Cities: Skylines 2 has been out for more than a couple of months already but shows no sign of truly improving, at least that’s what its fanbase is starting to think. Read on to learn more about player reactions to CS2’s improvements, or lack thereof.

Cities: Skylines 2 Put on Blast by Community


Despite being hyped up in 2023 as the foremost city-builder, Cities: Skylines 2 continues to disappoint its community with its plethora of optimization issues and general lack of polish. Although updates and patches have been rolling out weekly since its October 2023 release, fans have started to think that there’s no hope for this game as their frustrations come to a head on Reddit and YouTube.

Comments on the latest Devlog — which hasn’t been followed up for nearly 10 days now — ranged from scathing to utter disbelief at the game’s current state to outright anger. "I wish I had bought this game twice so I could leave two negative reviews on Steam," said one commenter. "Done with this game, I'll revisit in a year when it'll be optimised for cities above 100k citizens," said another.

We reviewed the game as worth its $50 price tag, despite the extensive performance issues it exhibited. Read more of our review at the link below.

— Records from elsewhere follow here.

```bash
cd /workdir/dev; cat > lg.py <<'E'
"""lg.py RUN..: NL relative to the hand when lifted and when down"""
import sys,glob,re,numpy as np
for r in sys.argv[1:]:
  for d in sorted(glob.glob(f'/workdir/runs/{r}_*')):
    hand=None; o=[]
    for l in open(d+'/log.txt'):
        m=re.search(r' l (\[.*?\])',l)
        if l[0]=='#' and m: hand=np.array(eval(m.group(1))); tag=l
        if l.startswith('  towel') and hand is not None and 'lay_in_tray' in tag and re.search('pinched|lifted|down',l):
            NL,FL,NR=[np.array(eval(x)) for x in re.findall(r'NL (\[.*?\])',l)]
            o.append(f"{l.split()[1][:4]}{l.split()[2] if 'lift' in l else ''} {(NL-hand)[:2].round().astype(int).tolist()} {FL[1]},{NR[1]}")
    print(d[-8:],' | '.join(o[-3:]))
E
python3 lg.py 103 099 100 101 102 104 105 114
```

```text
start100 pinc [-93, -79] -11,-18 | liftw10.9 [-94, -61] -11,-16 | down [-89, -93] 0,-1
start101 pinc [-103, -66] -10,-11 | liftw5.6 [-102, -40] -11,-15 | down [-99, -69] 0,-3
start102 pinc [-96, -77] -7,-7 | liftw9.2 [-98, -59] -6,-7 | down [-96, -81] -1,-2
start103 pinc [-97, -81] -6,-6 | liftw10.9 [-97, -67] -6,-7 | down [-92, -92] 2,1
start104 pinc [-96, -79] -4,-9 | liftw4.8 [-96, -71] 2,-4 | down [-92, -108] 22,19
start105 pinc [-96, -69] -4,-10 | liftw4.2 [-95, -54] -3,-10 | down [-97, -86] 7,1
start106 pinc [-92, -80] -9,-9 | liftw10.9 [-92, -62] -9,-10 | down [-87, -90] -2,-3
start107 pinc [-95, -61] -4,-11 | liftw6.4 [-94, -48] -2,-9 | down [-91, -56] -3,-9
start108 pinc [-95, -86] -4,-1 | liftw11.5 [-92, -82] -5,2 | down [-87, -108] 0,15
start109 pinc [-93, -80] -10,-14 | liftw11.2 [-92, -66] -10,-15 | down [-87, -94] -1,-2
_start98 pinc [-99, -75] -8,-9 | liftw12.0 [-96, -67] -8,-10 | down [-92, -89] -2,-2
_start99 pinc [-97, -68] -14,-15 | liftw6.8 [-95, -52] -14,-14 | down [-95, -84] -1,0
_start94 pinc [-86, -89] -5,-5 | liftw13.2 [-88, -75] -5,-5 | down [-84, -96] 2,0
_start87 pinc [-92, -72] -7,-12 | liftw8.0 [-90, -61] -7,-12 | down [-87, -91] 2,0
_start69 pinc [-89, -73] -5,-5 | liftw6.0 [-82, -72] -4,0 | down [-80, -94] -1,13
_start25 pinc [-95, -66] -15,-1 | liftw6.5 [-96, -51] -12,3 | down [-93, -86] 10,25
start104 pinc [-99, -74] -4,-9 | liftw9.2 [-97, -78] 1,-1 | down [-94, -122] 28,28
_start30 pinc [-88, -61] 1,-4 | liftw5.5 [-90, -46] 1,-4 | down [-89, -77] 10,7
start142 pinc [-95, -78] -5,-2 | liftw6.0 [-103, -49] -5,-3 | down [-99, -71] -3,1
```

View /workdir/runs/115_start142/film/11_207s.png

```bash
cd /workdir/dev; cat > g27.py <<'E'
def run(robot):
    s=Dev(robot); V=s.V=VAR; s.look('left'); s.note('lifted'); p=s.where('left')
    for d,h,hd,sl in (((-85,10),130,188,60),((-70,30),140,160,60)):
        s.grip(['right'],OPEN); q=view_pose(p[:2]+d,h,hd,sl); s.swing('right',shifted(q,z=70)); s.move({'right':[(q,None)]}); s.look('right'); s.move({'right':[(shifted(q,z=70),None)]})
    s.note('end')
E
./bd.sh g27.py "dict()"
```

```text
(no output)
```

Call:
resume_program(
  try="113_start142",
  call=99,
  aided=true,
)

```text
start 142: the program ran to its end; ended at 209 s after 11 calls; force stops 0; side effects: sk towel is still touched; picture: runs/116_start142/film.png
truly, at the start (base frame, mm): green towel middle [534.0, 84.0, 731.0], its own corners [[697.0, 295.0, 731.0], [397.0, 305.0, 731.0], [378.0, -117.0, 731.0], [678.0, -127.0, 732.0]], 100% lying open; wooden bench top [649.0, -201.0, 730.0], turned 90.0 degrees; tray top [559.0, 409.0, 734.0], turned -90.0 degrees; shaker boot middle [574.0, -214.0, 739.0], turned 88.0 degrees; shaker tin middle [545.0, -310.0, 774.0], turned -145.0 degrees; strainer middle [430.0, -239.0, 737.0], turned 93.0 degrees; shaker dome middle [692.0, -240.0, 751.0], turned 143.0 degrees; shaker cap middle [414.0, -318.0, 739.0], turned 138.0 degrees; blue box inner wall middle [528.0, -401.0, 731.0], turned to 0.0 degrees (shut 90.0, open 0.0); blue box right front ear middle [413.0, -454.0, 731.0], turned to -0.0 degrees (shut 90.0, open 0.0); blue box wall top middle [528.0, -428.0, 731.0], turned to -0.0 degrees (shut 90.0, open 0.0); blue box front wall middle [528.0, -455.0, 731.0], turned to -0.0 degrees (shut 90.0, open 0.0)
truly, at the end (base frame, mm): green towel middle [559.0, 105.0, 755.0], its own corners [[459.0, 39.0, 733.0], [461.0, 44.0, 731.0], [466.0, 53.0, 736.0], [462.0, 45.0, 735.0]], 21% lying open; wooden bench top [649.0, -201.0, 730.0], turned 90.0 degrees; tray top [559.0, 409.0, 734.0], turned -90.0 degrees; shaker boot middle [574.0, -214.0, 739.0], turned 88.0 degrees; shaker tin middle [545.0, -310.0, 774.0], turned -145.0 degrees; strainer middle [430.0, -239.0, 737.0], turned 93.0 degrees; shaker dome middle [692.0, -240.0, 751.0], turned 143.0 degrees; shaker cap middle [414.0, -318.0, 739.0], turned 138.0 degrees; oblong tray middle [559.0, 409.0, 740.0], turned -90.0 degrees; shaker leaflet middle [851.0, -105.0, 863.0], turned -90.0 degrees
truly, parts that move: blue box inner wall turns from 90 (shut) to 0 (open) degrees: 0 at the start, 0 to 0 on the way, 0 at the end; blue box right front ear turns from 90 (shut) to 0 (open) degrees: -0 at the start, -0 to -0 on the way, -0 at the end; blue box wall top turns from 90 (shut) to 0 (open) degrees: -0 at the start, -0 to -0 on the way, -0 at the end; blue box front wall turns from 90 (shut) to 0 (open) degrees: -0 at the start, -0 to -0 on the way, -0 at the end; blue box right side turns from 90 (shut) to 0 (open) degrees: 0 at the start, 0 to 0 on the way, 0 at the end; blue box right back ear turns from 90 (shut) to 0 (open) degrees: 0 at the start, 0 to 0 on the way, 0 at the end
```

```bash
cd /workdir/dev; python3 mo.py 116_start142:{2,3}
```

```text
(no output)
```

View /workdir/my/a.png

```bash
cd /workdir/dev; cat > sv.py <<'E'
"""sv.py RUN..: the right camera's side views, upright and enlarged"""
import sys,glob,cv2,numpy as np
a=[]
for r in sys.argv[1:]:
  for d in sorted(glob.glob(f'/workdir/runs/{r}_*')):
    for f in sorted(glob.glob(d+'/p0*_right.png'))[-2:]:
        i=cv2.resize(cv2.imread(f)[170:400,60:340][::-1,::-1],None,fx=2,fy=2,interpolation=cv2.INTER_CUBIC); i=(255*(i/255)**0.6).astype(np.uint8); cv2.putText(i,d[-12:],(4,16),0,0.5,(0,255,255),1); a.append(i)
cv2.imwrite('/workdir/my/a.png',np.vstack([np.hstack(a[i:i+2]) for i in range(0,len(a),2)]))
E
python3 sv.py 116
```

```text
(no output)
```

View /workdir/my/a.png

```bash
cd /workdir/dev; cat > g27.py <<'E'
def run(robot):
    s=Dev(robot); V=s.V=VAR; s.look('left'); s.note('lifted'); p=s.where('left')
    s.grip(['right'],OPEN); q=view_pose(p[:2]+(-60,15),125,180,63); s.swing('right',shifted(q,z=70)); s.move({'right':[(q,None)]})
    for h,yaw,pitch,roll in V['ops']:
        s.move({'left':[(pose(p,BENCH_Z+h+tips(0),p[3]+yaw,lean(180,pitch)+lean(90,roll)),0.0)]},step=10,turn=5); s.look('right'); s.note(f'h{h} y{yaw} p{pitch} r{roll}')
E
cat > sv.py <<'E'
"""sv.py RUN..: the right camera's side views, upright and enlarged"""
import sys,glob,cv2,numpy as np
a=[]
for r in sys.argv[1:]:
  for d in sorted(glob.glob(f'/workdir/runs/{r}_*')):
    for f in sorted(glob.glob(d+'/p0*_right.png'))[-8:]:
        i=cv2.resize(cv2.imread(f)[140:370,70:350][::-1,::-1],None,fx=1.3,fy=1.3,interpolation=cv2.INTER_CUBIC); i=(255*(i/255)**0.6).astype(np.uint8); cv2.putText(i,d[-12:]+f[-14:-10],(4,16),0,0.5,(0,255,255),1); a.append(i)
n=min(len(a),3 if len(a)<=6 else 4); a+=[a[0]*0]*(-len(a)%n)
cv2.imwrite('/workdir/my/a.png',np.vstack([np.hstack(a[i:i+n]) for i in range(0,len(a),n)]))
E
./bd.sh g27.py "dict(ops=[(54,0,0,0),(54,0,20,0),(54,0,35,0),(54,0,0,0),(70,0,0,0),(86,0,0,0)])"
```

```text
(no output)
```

Content Creators are "Done" with Cities: Skylines 2

Casual fans weren’t the only ones up in arms at the game’s poor performance capabilities; content creators and reviewers also fanned the flames with their recent uploads. Cities by Diana — a content creator who’s covered the game extensively since release — uploaded a video to her channel titled "i'm done* [not clickbait]" where she went over the game’s questionable launch and the weeks that followed. The video has since been set to private.

"There’s a lot to like," Diana said. "I’m not gonna lie, it’s a good game. But even while modded, the game feels empty. The user interface feels offputting. Something about playing the game feels clunky and slow. It takes forever to do anything and there’s almost no content for it whatsoever apart from the bare minimum."

Another content creator, Biffa Plays Indie Games, also shared their thoughts on the game’s quality, releasing a 40-minute breakdown of why they don’t like Cities: Skylines 2. While Diana focused more on the game’s lack of mod support, Biffa went over how a majority of the game’s "New Features" were just pointless.

It’s evident that CS2 is losing the good faith of its community as the months roll by. It’s uncertain what Paradox and Colossal Order have planned for their latest city-builder, but it will be an uphill battle to regain the trust they’ve lost from the community.

Cities: Skyline 2’s Lackluster Release


All the negative press about Cities: Skylines 2 — and by extension its publisher and developer, Paradox Interactive and Colossal Order, respectively — didn’t come from nowhere. Cities: Skylines 2 was hyped up as the next-generation city-builder, with its AI pathfinding and stellar graphics presented front and center.

Considering the success of its predecessor, Cities: Skylines, expectations were high and people were clamoring to get a taste of their favorite game’s newest iteration. The disappointment that followed was immediate and resounding.

It became clear that the game wasn’t ready but was released anyway. Countless performance issues plagued the game, making even the beefiest rigs slow down to accommodate all the simulations. The game was beautiful, but its wings were clipped by a plethora of bugs that nearly made it unplayable.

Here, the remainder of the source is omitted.